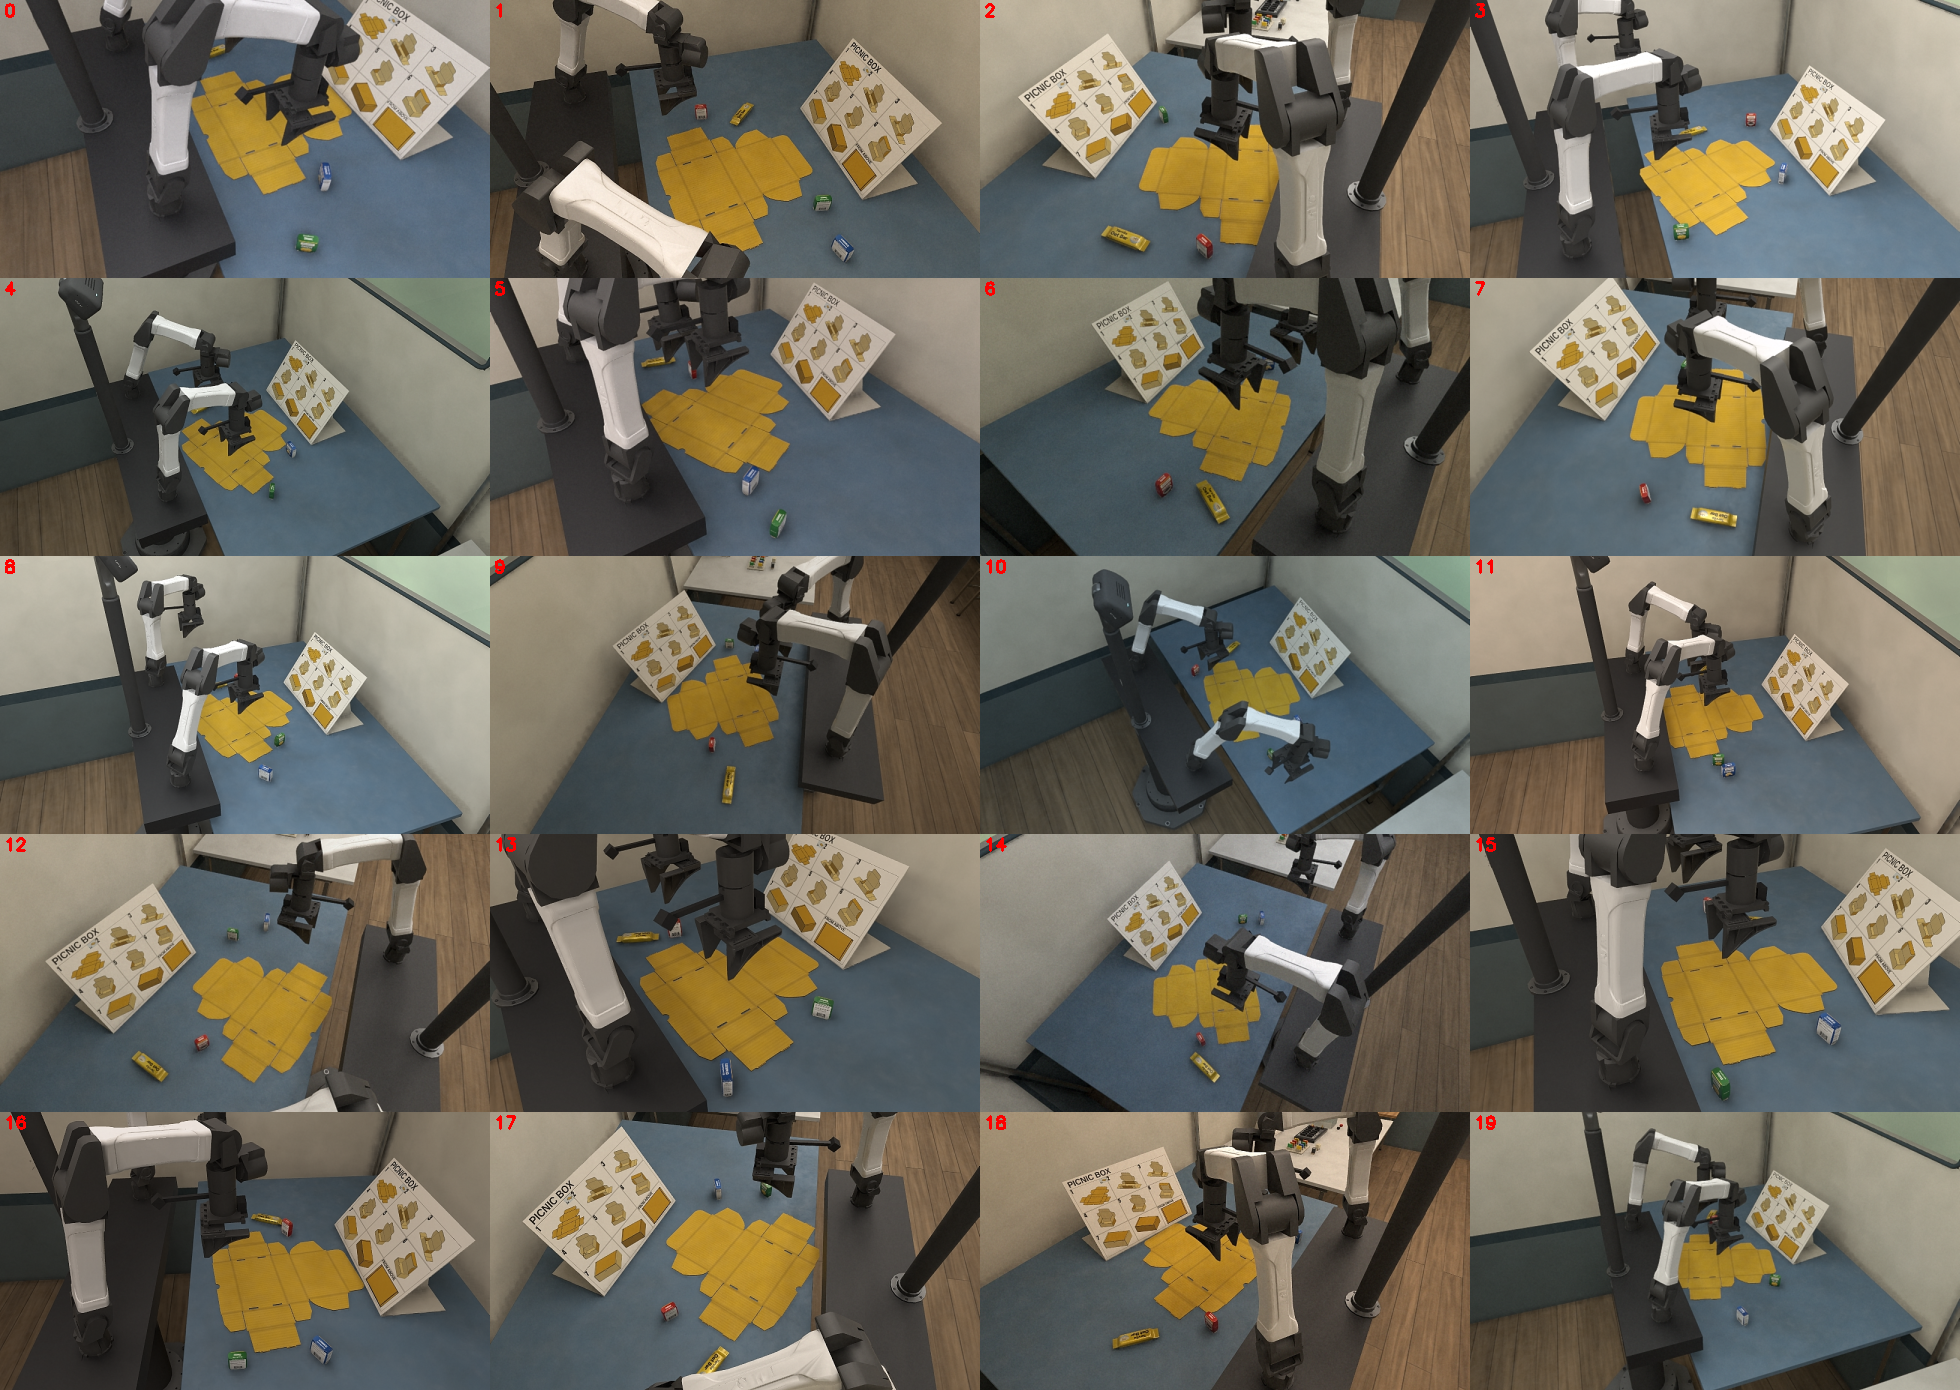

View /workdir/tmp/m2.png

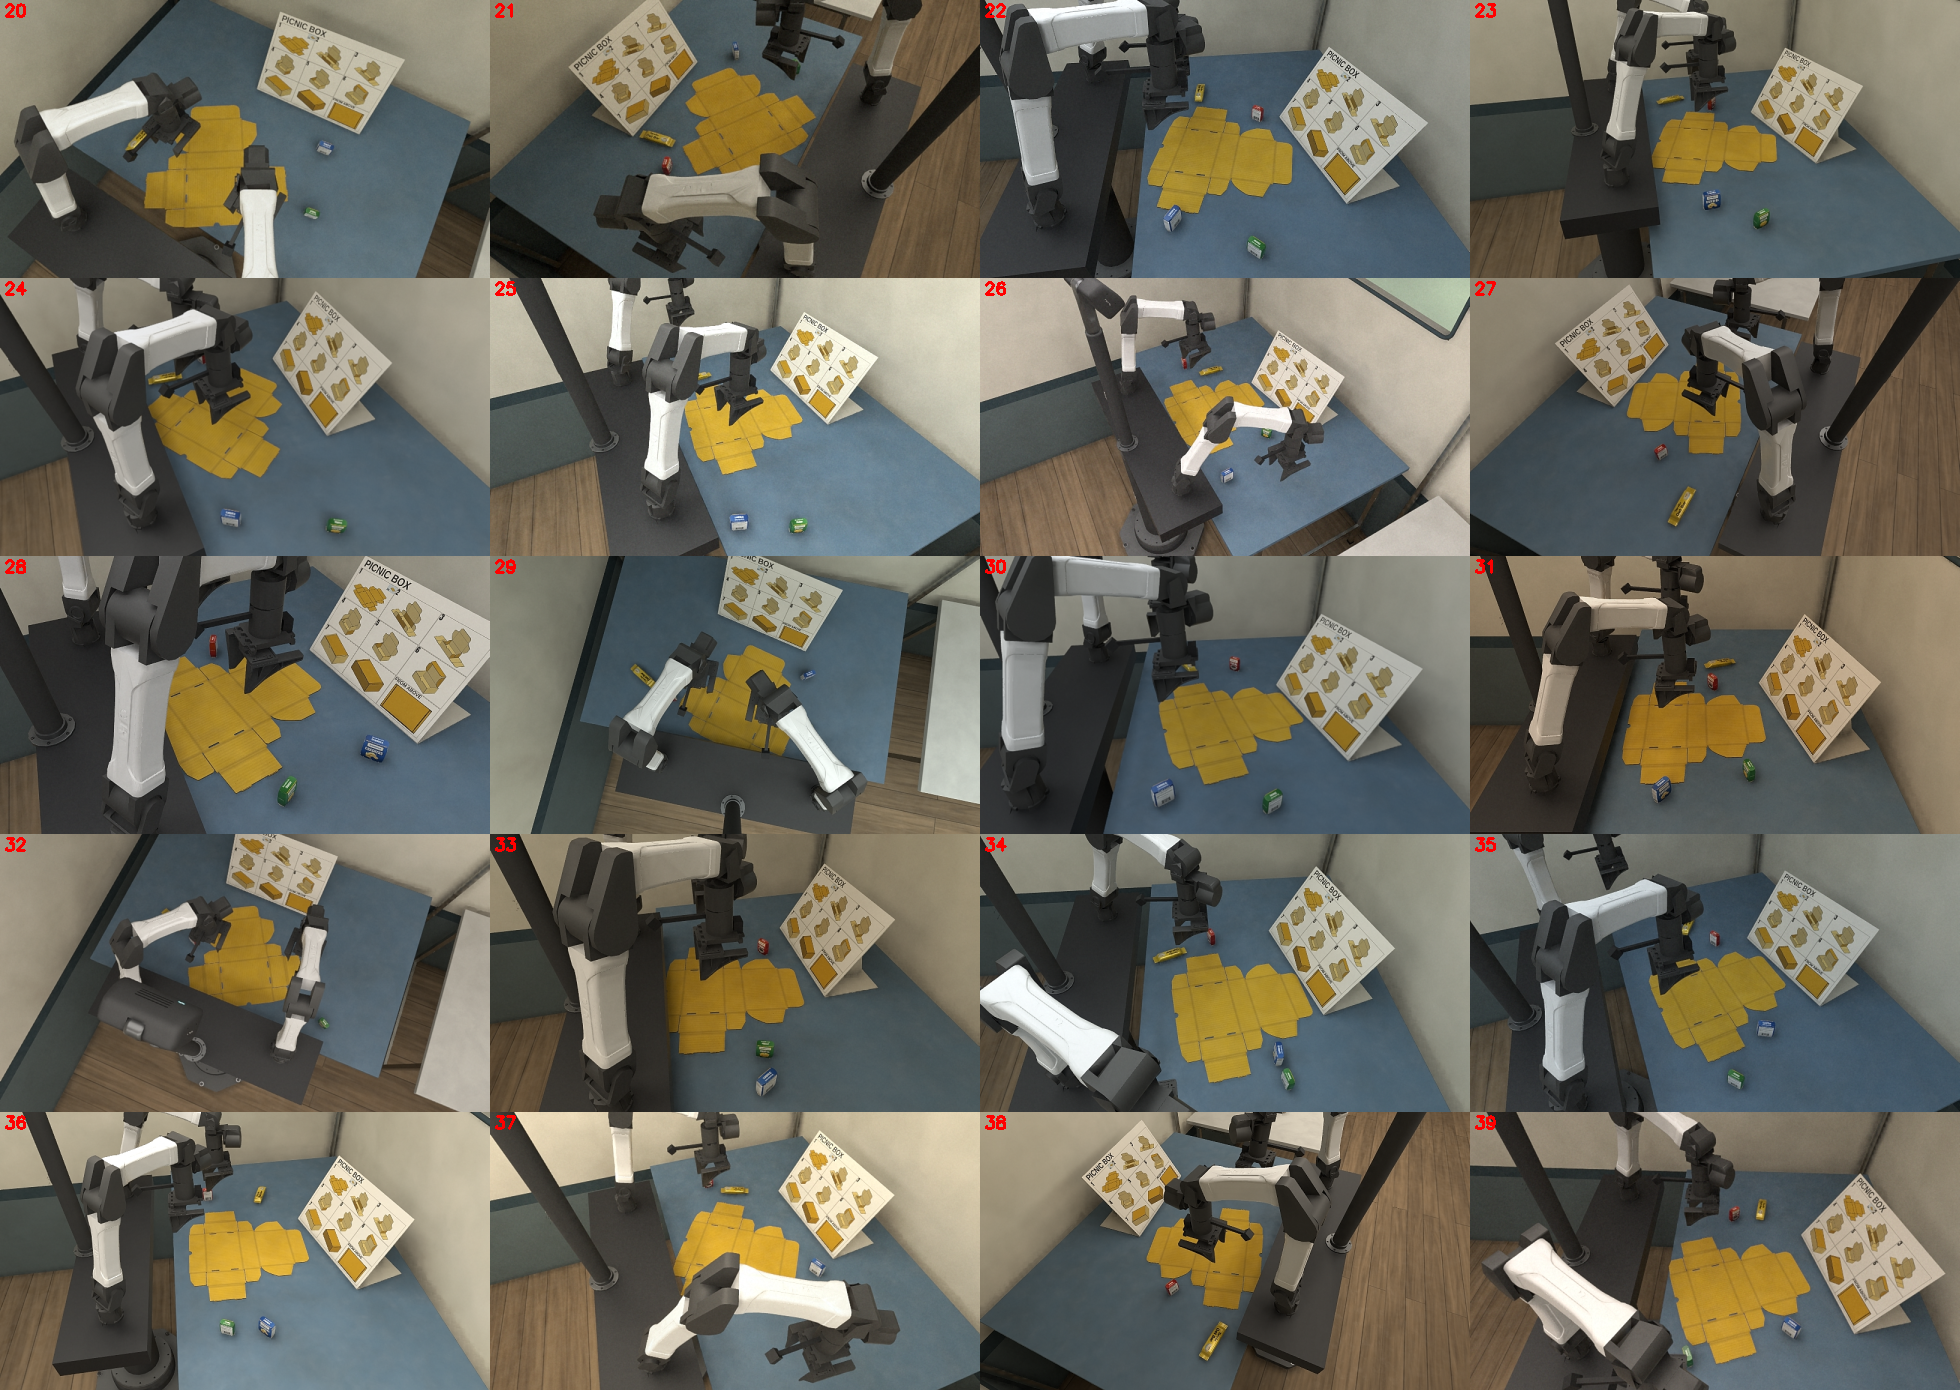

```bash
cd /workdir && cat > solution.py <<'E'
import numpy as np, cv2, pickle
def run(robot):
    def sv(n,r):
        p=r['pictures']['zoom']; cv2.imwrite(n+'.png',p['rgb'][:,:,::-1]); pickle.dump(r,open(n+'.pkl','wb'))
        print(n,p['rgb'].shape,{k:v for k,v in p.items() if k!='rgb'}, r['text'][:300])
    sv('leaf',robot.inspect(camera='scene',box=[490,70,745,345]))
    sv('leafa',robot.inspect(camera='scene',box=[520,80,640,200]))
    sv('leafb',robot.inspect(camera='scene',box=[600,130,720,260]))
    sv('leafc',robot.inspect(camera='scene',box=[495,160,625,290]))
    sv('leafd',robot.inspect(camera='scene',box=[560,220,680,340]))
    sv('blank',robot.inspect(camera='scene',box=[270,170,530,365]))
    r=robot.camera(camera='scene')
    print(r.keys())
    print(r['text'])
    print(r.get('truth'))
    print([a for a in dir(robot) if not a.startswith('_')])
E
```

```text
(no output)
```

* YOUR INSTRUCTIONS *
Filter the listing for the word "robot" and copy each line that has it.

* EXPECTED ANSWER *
def run(robot):
    sv('leaf',robot.inspect(camera='scene',box=[490,70,745,345]))
    sv('leafa',robot.inspect(camera='scene',box=[520,80,640,200]))
    sv('leafb',robot.inspect(camera='scene',box=[600,130,720,260]))
    sv('leafc',robot.inspect(camera='scene',box=[495,160,625,290]))
    sv('leafd',robot.inspect(camera='scene',box=[560,220,680,340]))
    sv('blank',robot.inspect(camera='scene',box=[270,170,530,365]))
    r=robot.camera(camera='scene')
    print([a for a in dir(robot) if not a.startswith('_')])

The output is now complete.